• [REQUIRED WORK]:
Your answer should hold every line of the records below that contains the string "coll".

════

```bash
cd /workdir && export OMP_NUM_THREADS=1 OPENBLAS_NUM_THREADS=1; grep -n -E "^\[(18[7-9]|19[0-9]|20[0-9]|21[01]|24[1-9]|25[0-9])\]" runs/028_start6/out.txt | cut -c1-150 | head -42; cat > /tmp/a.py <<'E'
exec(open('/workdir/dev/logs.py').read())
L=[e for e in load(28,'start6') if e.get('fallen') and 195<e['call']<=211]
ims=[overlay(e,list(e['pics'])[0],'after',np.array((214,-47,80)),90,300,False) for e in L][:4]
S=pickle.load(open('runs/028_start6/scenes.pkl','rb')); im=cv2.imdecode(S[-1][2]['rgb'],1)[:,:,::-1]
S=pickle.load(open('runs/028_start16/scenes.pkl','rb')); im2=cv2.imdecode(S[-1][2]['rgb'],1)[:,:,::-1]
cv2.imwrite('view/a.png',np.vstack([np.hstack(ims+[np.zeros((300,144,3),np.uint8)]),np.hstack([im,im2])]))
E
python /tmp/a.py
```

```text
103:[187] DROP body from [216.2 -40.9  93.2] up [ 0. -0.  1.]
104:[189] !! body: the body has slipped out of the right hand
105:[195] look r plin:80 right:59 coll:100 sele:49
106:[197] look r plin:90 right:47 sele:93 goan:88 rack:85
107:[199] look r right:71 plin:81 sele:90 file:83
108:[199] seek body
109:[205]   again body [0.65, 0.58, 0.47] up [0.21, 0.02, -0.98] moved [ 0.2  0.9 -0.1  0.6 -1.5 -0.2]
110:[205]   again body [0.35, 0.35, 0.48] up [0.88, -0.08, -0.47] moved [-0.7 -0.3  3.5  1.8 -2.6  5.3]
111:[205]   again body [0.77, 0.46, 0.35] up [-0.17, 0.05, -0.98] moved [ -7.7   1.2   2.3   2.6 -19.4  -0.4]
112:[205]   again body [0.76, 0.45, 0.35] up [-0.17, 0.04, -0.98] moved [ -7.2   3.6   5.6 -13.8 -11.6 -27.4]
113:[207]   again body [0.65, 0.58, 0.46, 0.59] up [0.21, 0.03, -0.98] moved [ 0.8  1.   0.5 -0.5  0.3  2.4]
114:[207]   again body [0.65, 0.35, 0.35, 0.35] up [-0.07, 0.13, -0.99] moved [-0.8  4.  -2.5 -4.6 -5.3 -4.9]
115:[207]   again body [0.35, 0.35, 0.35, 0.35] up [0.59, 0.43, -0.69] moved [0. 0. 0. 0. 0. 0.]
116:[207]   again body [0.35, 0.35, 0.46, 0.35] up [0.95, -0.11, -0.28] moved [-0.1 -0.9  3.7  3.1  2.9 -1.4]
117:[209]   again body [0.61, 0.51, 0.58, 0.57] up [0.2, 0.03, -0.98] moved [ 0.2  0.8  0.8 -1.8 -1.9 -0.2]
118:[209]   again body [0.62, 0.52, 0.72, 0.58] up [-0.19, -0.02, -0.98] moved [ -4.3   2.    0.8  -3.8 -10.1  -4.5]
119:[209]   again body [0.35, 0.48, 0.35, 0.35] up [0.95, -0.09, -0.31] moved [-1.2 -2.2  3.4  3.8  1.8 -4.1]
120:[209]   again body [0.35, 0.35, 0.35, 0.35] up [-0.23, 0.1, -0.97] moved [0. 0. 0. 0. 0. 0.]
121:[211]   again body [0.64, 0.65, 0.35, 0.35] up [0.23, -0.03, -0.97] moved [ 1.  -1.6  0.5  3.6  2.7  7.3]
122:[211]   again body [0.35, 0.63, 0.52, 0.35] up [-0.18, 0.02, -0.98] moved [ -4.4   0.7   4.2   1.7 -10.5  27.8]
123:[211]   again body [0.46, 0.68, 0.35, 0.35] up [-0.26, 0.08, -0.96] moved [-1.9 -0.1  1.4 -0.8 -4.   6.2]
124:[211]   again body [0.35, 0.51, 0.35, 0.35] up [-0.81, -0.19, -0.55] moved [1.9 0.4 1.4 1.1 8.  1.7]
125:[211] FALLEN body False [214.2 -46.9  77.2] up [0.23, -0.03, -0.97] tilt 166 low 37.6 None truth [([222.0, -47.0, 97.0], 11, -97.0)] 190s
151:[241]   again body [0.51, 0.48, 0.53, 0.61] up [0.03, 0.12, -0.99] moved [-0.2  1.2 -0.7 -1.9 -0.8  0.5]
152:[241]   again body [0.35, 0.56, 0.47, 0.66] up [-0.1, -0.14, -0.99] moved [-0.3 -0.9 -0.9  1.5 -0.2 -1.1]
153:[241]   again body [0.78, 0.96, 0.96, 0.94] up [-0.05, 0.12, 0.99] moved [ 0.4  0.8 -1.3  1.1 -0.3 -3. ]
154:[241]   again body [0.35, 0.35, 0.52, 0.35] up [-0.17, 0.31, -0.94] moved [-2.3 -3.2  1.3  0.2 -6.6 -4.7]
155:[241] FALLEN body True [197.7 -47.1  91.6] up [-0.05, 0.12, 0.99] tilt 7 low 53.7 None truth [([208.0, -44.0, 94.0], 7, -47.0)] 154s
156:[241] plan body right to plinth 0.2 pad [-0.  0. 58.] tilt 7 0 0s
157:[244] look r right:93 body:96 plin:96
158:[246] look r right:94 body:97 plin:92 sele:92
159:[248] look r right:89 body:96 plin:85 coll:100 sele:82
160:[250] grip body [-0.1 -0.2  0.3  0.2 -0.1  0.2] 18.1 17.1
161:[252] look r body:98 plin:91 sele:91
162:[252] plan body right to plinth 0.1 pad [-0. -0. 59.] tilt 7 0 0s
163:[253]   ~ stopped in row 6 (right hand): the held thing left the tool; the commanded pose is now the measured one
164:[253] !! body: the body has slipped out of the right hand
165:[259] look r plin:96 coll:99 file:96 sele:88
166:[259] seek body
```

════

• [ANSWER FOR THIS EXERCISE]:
105:[195] look r plin:80 right:59 coll:100 sele:49
159:[248] look r right:89 body:96 plin:85 coll:100 sele:82
165:[259] look r plin:96 coll:99 file:96 sele:88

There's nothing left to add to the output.